Yarn Dyeing: techniques and tips

Have you ever been captivated by the breathtaking colors achieved through dyeing yarn? Today, we'll delve into the intriguing world of yarn dyeing and explore two primary types of dyes: acid dyes and natural dyes.

But before we delve into the dyes themselves, let's start with a brief explanation of the structure of wool and other protein fibers. Protein fibers, including wool, cashmere, silk, and mohair, are predominantly made of keratin, the same compound found in hair and nails. This composition makes protein fibers strong, resilient, and ideal for dyeing. These fibers possess a protective outer layer called a scaly cuticle, which slows down water absorption. That's why presoaking your yarn is a crucial step in the dyeing process.

During presoaking, water permeates the yarn's core, allowing for even dye absorption through a process called diffusion. Diffusion occurs when molecules move from areas of high concentration to low concentration. In the case of dyeing, dye molecules migrate from outside the yarn to the interior, bonding with the fiber at the membrane, a layer beneath the outer cuticle.

A special note about dyeing with superwash yarn: Superwash yarn undergoes a treatment to prevent felting when washed. Regular yarn with a scaly cuticle can bind to itself during agitation, causing felting. Superwash yarn addresses this issue by smoothing the outer layer, making it more receptive to water and dye. If you're new to dyeing superwash wool, it's advisable to test a small amount before dyeing an entire skein.

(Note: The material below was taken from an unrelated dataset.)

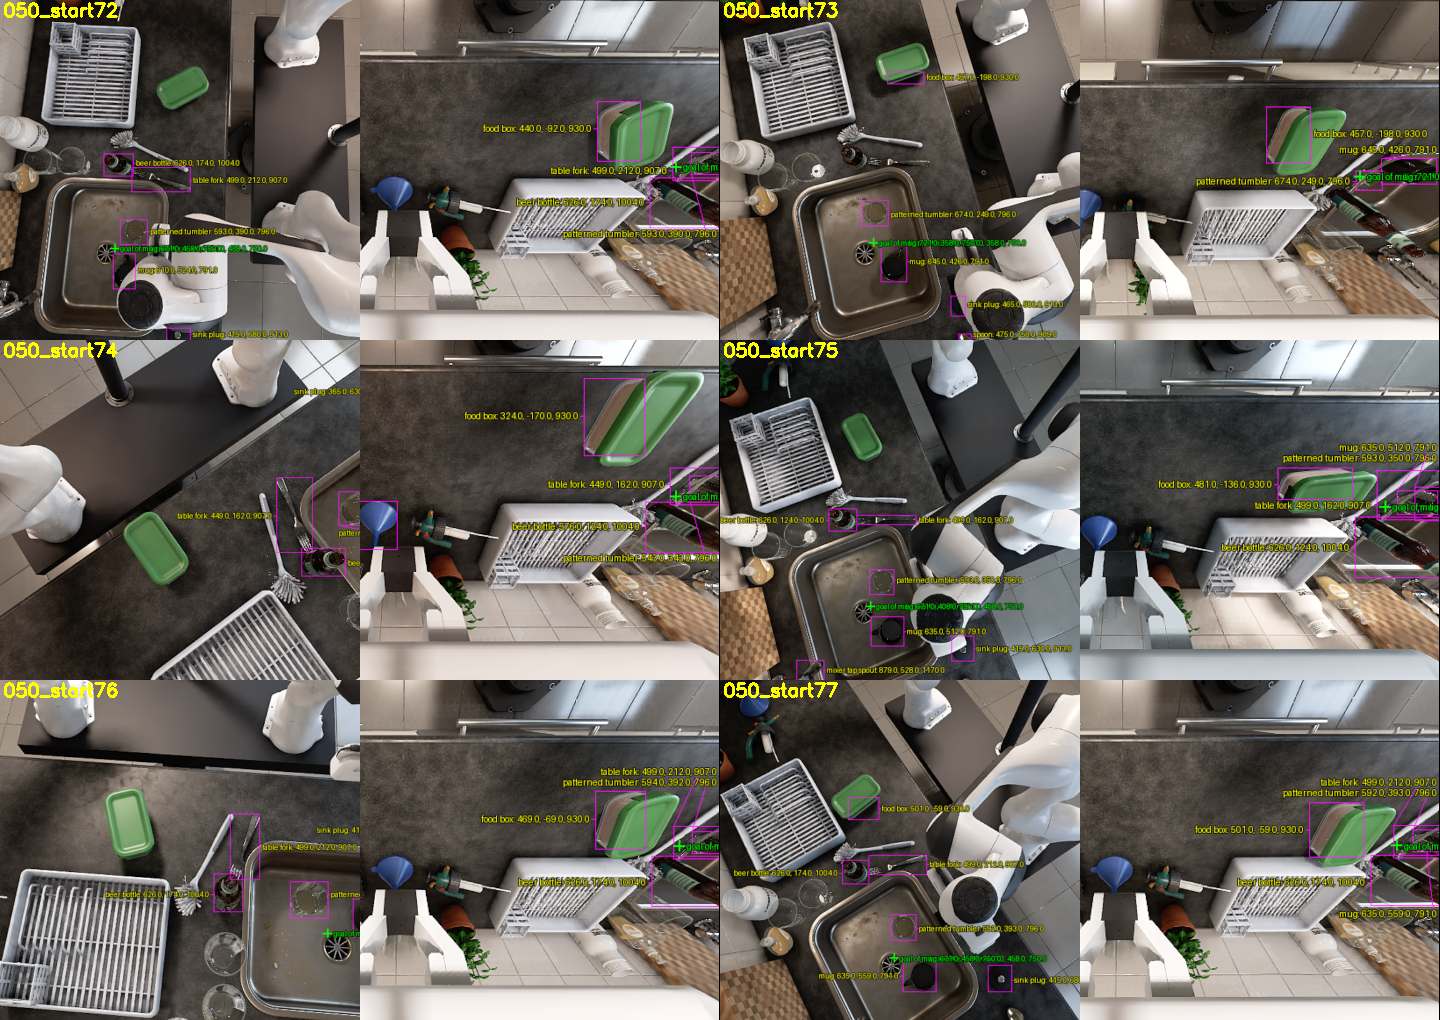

The bond between dye and protein fibers is formed due to the presence of twenty amino acids in the fiber's composition. These amino acids primarily engage in ionic bonding with the dye pigment. Ionic bonds occur between oppositely charged molecules, much like how North and South magnets attract and stick together. This is how dye molecules bind to the fiber. Once the right conditions are created, the dye bonds with the fiber, resulting in a vibrant, hand-dyed skein of yarn. Since all Knomad yarn blends contain at least 50% protein fibers, the methods discussed below can be applied to your favorite Knomad yarn skein!

Acid Dyes

Acid dyes are an excellent choice for dyeing any protein fiber. The term "acid" in acid dye refers to the environment necessary for the dye to bond with the fiber. Whether you're using commercially produced dye, food coloring, or even Kool-Aid, adding acid to the dye bath is crucial. Common acids used are white vinegar or citric acid crystals. These acids lower the pH of the dye bath, enabling the dye to bond with the fiber at a molecular level. Heat also plays a significant role when working with acid dyes. The combined effect of heat and acid agitates the fiber molecules, facilitating their bonding with the dye molecules. When all the dye molecules have bonded to the fiber, the dye bath becomes clear, indicating it is "exhausted."

Natural Dyes

Natural dyes encompass dye sources that occur naturally. Often, you can find these materials in your kitchen or garden, such as avocados, turmeric, pokeberries, and red cabbage. The key difference between acid dyes and natural dyes is that natural dyes typically require the use of a mordant to fix the color instead of an acid. One exception is avocados, which naturally contain tannins that act as a mordant and assist in forming ionic bonds with the fiber. The term "mordant" comes from a Latin word meaning "to bite." Commonly used mordants include alum, copper, and iron salts.

Mordants help the dye pigments form the necessary ionic bonds with the amino acids in the fiber. However, some mordants may alter the color of the dye bath, so it's essential to conduct small tests in advance. The pigment extracted from a natural dye bath can shift with the addition of an acid or a base, which can be advantageous when creating a dye bath. However, when rinsing a naturally dyed skein, be sure to use pH-neutral soap to prevent color shifting after dyeing.

To create a natural dye, extract the dye from the dyestuffs by simmering the material while presoaking the undyed yarn. Then, strain the dyestuffs out of the bath. You can presoak the yarn with a mixture of water and your chosen mordant or directly add the mordant to the dye bath along with the yarn. Add the yarn to the dye bath and simmer until the desired color is achieved. Afterward, cool the yarn, rinse it thoroughly, and let it dry.

Now that you're aware of the science behind dyeing yarn, each time you dye a skein in your pot, new ionic bonds will form, resulting in a unique, hand-dyed creation.